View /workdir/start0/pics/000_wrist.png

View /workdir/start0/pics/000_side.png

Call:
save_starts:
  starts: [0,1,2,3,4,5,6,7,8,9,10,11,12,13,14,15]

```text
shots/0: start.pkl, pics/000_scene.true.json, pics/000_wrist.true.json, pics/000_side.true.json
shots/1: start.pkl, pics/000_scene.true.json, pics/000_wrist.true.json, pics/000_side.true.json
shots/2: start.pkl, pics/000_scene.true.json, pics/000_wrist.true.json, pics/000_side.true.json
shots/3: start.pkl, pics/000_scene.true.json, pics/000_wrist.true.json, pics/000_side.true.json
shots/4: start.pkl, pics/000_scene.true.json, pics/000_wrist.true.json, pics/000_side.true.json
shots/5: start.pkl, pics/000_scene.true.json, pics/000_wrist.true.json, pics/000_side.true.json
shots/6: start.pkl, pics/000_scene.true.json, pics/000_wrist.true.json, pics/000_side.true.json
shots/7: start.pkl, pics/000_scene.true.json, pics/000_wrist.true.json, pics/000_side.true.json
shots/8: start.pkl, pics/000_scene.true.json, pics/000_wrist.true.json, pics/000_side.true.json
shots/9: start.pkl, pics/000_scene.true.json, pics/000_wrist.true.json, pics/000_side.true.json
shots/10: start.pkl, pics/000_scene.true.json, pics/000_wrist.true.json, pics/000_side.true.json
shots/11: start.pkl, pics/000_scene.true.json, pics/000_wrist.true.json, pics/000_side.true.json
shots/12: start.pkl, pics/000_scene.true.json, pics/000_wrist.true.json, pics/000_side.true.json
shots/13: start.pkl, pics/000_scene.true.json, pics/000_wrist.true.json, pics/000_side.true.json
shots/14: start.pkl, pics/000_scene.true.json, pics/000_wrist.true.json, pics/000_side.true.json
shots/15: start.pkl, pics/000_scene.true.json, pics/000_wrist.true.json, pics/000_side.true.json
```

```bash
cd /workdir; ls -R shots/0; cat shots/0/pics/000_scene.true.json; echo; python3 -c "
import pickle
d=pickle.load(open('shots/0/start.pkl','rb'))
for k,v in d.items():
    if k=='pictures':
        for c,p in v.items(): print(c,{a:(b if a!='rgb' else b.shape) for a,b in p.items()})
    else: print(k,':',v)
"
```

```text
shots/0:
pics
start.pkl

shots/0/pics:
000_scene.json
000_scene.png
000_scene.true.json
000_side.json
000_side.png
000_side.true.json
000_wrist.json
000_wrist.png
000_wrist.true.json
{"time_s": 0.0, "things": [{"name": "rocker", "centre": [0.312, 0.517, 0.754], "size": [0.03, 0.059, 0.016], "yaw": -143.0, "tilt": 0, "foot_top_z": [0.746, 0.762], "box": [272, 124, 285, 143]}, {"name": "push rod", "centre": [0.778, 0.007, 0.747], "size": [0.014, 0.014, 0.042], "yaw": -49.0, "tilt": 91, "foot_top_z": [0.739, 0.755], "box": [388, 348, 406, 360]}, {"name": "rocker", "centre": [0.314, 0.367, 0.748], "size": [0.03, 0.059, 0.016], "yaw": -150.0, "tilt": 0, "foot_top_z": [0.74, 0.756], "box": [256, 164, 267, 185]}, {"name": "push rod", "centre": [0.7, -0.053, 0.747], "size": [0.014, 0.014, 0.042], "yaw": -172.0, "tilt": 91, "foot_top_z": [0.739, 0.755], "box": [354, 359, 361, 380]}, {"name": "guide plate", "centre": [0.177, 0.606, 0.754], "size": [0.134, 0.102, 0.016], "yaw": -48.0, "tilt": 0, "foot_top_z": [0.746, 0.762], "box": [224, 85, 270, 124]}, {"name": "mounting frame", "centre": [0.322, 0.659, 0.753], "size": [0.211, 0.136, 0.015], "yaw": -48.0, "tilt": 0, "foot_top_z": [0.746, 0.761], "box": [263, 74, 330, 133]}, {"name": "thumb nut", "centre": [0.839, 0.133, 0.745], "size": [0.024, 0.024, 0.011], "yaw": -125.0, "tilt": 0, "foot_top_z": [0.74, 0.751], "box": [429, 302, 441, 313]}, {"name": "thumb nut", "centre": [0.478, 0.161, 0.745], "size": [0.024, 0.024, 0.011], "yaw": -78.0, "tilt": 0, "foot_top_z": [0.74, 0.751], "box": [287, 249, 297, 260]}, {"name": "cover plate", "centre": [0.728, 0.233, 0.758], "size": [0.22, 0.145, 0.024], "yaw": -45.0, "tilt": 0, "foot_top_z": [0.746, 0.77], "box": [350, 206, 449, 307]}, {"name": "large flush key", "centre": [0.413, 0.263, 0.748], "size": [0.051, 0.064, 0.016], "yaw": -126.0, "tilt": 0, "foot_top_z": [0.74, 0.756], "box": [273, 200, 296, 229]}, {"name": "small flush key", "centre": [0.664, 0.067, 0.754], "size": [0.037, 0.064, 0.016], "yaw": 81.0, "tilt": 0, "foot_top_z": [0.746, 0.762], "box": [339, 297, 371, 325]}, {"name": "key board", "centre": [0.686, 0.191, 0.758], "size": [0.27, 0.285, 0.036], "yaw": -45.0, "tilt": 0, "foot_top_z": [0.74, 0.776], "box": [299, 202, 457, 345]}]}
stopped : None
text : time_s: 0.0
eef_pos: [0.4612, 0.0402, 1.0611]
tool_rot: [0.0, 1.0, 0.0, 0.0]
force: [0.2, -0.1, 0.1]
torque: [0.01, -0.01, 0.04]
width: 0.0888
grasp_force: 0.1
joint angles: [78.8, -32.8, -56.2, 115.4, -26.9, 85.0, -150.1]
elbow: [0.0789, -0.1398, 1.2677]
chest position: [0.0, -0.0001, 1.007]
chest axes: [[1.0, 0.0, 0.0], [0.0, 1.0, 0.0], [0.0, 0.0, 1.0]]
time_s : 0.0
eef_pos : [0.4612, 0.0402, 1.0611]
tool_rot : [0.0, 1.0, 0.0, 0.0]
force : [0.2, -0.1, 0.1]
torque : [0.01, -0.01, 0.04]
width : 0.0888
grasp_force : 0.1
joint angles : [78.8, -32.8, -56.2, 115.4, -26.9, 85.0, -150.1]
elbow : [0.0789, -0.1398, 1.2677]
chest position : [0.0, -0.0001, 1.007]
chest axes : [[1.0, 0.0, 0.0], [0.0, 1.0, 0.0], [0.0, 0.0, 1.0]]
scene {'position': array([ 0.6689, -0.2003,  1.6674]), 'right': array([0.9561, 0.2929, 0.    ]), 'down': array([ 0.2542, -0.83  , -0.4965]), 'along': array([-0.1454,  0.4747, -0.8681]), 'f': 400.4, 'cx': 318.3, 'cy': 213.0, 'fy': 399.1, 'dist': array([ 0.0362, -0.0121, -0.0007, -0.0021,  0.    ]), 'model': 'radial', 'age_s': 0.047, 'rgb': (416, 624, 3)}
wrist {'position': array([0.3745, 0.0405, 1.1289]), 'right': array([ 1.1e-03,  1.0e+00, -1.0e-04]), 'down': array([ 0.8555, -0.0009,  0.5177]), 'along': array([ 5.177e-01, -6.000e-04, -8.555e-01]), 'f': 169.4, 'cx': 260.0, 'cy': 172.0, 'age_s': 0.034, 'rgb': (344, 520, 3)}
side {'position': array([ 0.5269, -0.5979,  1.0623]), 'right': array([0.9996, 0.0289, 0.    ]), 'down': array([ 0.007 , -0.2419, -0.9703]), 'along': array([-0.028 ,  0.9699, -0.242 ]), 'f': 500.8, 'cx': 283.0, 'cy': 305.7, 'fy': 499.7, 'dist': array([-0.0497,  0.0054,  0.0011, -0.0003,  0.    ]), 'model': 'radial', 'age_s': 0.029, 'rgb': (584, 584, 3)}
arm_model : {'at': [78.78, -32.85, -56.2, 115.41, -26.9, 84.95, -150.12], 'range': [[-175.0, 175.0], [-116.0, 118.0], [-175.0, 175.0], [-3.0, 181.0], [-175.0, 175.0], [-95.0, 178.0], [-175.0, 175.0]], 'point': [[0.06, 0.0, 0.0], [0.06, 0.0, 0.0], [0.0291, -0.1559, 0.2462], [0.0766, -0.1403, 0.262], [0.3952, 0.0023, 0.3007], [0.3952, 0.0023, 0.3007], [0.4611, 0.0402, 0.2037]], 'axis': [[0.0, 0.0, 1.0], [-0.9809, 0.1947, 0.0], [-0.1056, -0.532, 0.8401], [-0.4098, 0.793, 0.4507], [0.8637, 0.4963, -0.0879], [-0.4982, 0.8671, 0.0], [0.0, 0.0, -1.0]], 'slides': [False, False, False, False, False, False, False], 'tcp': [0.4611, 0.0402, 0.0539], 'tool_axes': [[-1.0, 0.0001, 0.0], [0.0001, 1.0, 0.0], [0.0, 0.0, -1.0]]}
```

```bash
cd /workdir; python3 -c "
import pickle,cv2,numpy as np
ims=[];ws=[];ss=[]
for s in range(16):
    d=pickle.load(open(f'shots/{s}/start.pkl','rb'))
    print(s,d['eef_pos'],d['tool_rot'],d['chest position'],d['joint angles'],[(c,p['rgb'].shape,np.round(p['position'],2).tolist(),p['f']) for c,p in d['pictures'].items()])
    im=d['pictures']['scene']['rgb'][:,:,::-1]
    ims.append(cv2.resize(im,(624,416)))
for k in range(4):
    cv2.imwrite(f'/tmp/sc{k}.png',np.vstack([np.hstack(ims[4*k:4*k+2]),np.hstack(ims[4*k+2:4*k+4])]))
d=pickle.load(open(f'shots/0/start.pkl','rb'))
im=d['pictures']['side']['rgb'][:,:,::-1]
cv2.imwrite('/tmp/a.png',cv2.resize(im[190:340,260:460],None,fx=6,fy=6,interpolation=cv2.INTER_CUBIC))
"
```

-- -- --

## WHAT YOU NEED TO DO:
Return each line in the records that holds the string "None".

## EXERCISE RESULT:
stopped : None
cv2.imwrite('/tmp/a.png',cv2.resize(im[190:340,260:460],None,fx=6,fy=6,interpolation=cv2.INTER_CUBIC))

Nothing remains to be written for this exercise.